Mas naquele momento, dois Maledictus entraram a minha frente e me seguraram com força. E então, aconteceu... Foi a primeira vez que tive um vislumbre de meu poder. Senti uma energia extremamente forte subir em meu corpo, estava vindo direto da natureza. Alguns fios de cabelos se levantaram, eu não tinha mais controle sobre mim. Helena lançara-me um olhar hesitante, o homem de terno deu um passo para trás, e em seguida, como se saísse uma explosão de meu peito eu lancei dois dos Maledictus Eres para longe; não com a força com que Sophia os jogara antes, mas foi suficientemente forte para impressionar Helena e o homem de terno. Eu estava ofegante e muito forte, sentia que podia derrotar qualquer outro ser existente naquele lugar. Mas, aquilo durou pouco, pois logo após a explosão de fúria e adrenalina, meu corpo cedera devido a toda aquela energia que se esvaíra de uma só vez. Caí de joelhos, ao lado de Sophia. O que havia acontecido? Para onde foi toda aquela força? Não sabia que tinha um limite...
- Parece que o herdeiro descobriu parte de sua força. – Disse Helena.
O homem me olhou com uma expressão indiferente e gesticulou com os dedos para que dois Maledictus me prendessem. Eles o obedeceram. Estavam se aproximando de mim. Tentei me levantar, mas meu corpo parecia pesar uma tonelada. Então, olhei para Sophia como quem se despede, e aguardei...

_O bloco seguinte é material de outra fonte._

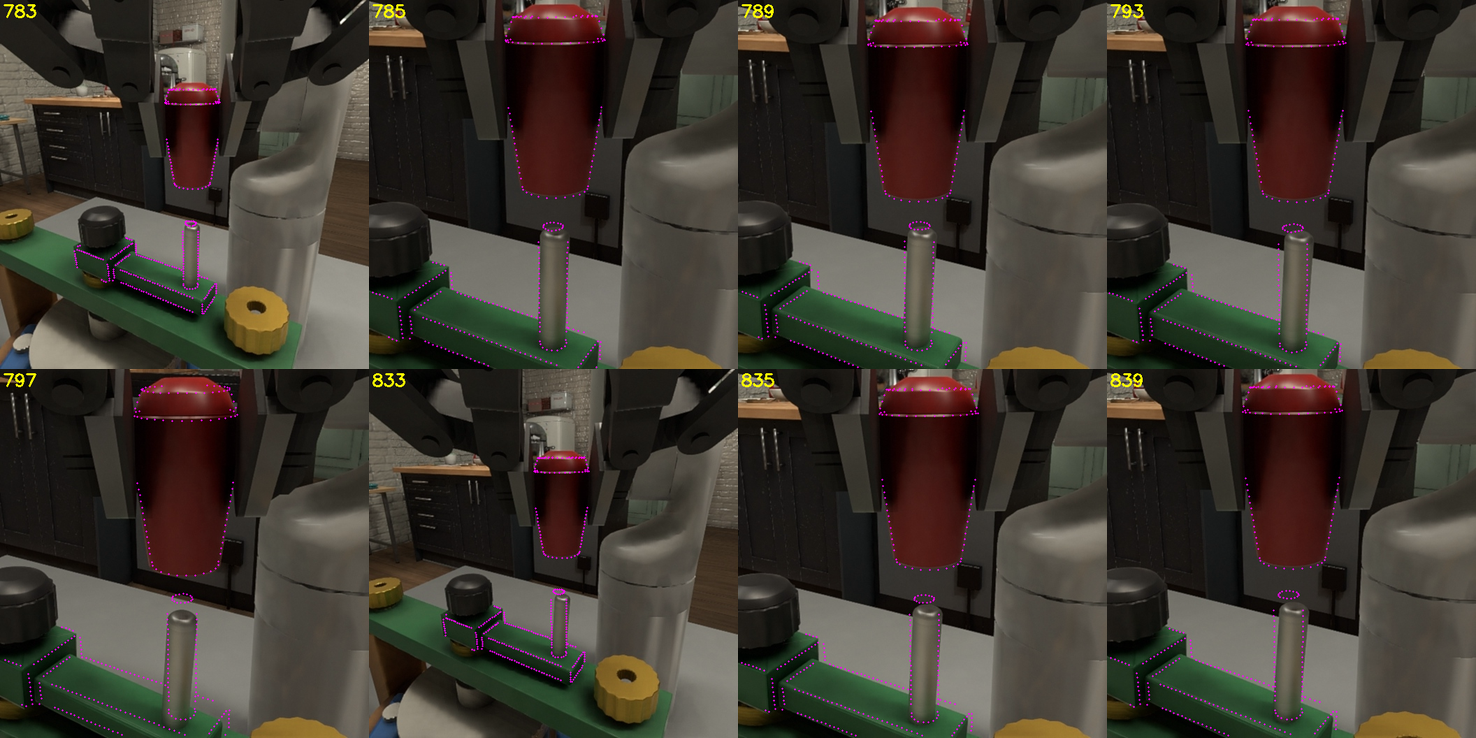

Nada aconteceu, pois quando os servos da escuridão estavam a um passo de mim, um vulto extremamente rápido agarrou um deles com força, pensei ter ouvido um som de mordida, e assim que olhei para o lado, vi um lobo extremamente grande, com pelo menos dois metros de altura, abocanhar o pescoço daquele homem e o matar.
O homem de terno olhou furioso para o animal e gritou:
- MATEM-O, AGORA!
Todos os Maledictus Eres fizeram menção de avançar no animal, que agora exibia um olhar retraído, mas antes que pudessem ao menos tocá-lo, outro lobo apareceu, este por sua vez era ainda maior que o anterior, e arrastou três servos da escuridão com a boca, matando-os em um piscar de olhos. Em seguida, entrou na frente do outro para evitar que todos o atacassem, e rosnou; um rosnado forte, autoritário... Eu estremeci e um dos Meledictus, contra a sua vontade, acabou se curvando perante o animal, e foi aí que percebi. Apenas um tipo de lobo tinha esse poder sobre os demais... Um lobo alfa.
- Elvira! – Exclamou o homem de terno, exalando fúria de seus olhos. – Há quanto tempo! – Dito isso, pela primeira vez, o vi em ação. Ele retirou do interior de seu paletó uma lâmina extremamente afiada e a arremessou em Elvira, que desviou com dificuldade, mas não conseguiu evitar que ela atingisse o outro animal, que caiu no chão, ainda vivo, porém machucado.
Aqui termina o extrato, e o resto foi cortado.